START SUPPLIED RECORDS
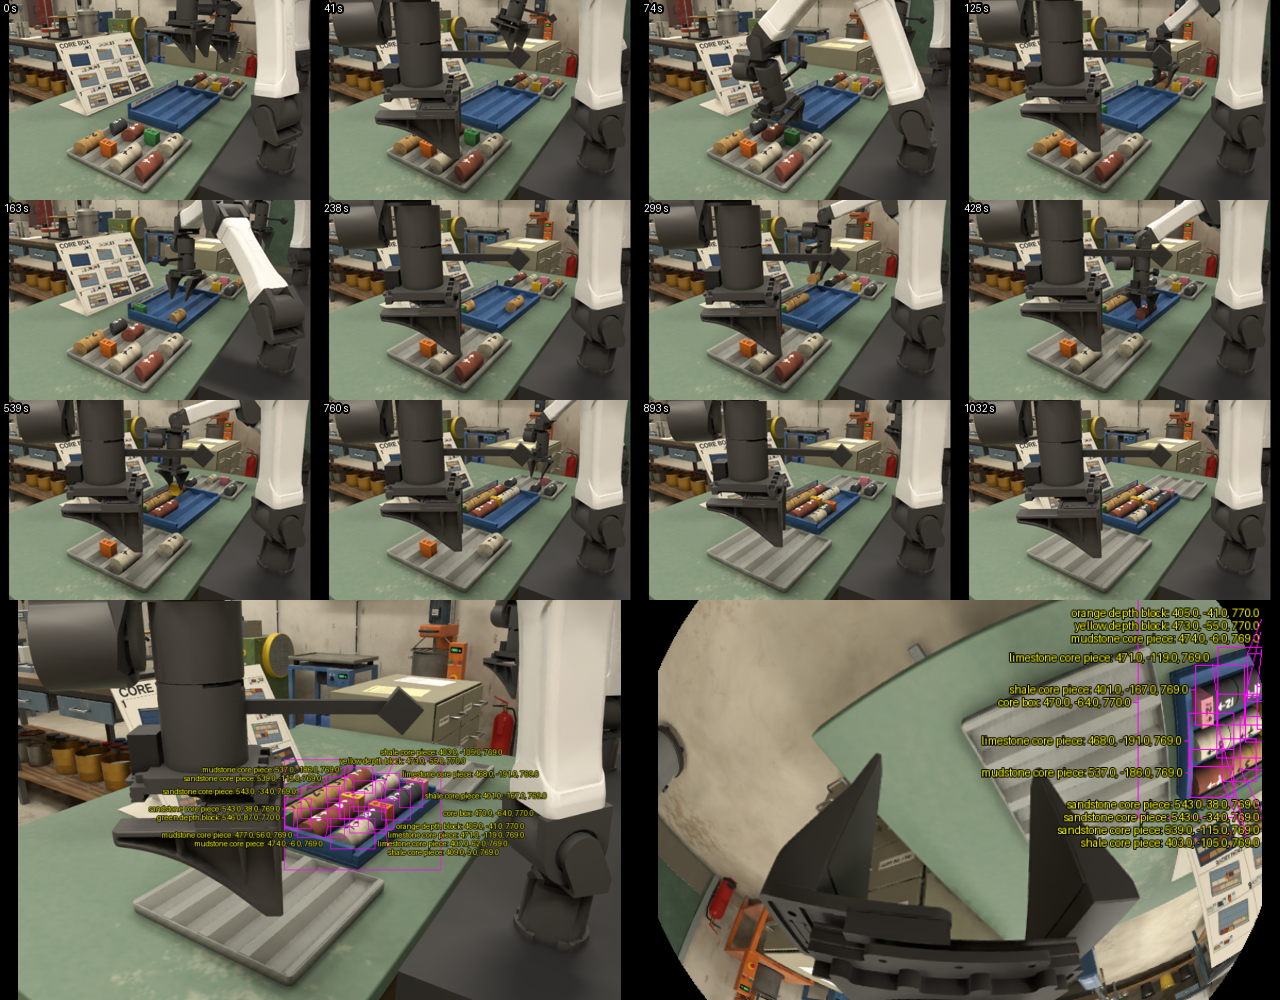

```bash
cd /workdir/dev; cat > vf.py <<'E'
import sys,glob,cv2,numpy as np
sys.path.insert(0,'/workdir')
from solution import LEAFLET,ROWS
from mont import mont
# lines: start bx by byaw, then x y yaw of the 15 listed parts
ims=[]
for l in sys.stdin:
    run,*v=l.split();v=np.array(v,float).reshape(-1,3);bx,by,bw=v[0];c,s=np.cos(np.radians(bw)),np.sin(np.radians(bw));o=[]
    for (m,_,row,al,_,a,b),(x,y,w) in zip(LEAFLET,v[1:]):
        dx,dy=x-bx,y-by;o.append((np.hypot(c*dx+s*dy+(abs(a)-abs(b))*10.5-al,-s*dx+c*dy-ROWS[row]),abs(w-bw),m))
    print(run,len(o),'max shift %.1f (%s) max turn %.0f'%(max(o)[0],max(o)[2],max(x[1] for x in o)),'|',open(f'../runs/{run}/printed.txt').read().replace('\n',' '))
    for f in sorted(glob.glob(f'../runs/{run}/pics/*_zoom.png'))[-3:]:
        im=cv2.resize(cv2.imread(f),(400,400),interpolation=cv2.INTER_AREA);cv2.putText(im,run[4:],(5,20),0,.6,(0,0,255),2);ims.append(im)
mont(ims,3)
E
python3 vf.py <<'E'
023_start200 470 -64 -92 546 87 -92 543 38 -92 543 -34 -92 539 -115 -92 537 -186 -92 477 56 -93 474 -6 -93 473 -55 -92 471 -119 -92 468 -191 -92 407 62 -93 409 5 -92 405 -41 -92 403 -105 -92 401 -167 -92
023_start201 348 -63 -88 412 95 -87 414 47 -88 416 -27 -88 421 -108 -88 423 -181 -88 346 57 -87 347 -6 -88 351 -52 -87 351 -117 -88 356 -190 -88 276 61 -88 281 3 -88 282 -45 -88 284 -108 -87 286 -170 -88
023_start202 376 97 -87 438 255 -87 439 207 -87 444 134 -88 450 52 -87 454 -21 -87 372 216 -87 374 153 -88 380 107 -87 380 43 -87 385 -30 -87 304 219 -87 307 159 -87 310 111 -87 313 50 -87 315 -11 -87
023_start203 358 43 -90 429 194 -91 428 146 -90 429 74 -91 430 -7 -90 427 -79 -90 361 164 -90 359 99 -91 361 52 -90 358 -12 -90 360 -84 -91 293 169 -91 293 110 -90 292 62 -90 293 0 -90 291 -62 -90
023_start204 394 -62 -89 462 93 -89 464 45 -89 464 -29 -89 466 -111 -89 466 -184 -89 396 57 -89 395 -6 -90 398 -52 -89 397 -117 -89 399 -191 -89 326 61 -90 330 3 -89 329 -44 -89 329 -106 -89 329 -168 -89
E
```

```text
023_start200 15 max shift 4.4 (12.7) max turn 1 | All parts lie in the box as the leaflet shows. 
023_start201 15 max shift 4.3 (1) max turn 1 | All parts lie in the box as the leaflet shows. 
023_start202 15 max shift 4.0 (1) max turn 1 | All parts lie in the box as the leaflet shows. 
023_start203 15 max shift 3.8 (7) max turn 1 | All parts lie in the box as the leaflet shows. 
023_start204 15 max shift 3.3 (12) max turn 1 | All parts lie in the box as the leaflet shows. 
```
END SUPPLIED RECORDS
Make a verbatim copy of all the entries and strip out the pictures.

```bash
cd /workdir/dev; cat > vf.py <<'E'
import sys,glob,cv2,numpy as np
sys.path.insert(0,'/workdir')
from solution import LEAFLET,ROWS
from mont import mont
# lines: start bx by byaw, then x y yaw of the 15 listed parts
ims=[]
for l in sys.stdin:
    run,*v=l.split();v=np.array(v,float).reshape(-1,3);bx,by,bw=v[0];c,s=np.cos(np.radians(bw)),np.sin(np.radians(bw));o=[]
    for (m,_,row,al,_,a,b),(x,y,w) in zip(LEAFLET,v[1:]):
        dx,dy=x-bx,y-by;o.append((np.hypot(c*dx+s*dy+(abs(a)-abs(b))*10.5-al,-s*dx+c*dy-ROWS[row]),abs(w-bw),m))
    print(run,len(o),'max shift %.1f (%s) max turn %.0f'%(max(o)[0],max(o)[2],max(x[1] for x in o)),'|',open(f'../runs/{run}/printed.txt').read().replace('\n',' '))
    for f in sorted(glob.glob(f'../runs/{run}/pics/*_zoom.png'))[-3:]:
        im=cv2.resize(cv2.imread(f),(400,400),interpolation=cv2.INTER_AREA);cv2.putText(im,run[4:],(5,20),0,.6,(0,0,255),2);ims.append(im)
mont(ims,3)
E
python3 vf.py <<'E'
023_start200 470 -64 -92 546 87 -92 543 38 -92 543 -34 -92 539 -115 -92 537 -186 -92 477 56 -93 474 -6 -93 473 -55 -92 471 -119 -92 468 -191 -92 407 62 -93 409 5 -92 405 -41 -92 403 -105 -92 401 -167 -92
023_start201 348 -63 -88 412 95 -87 414 47 -88 416 -27 -88 421 -108 -88 423 -181 -88 346 57 -87 347 -6 -88 351 -52 -87 351 -117 -88 356 -190 -88 276 61 -88 281 3 -88 282 -45 -88 284 -108 -87 286 -170 -88
023_start202 376 97 -87 438 255 -87 439 207 -87 444 134 -88 450 52 -87 454 -21 -87 372 216 -87 374 153 -88 380 107 -87 380 43 -87 385 -30 -87 304 219 -87 307 159 -87 310 111 -87 313 50 -87 315 -11 -87
023_start203 358 43 -90 429 194 -91 428 146 -90 429 74 -91 430 -7 -90 427 -79 -90 361 164 -90 359 99 -91 361 52 -90 358 -12 -90 360 -84 -91 293 169 -91 293 110 -90 292 62 -90 293 0 -90 291 -62 -90
023_start204 394 -62 -89 462 93 -89 464 45 -89 464 -29 -89 466 -111 -89 466 -184 -89 396 57 -89 395 -6 -90 398 -52 -89 397 -117 -89 399 -191 -89 326 61 -90 330 3 -89 329 -44 -89 329 -106 -89 329 -168 -89
E
```

```text
023_start200 15 max shift 4.4 (12.7) max turn 1 | All parts lie in the box as the leaflet shows. 
023_start201 15 max shift 4.3 (1) max turn 1 | All parts lie in the box as the leaflet shows. 
023_start202 15 max shift 4.0 (1) max turn 1 | All parts lie in the box as the leaflet shows. 
023_start203 15 max shift 3.8 (7) max turn 1 | All parts lie in the box as the leaflet shows. 
023_start204 15 max shift 3.3 (12) max turn 1 | All parts lie in the box as the leaflet shows. 
```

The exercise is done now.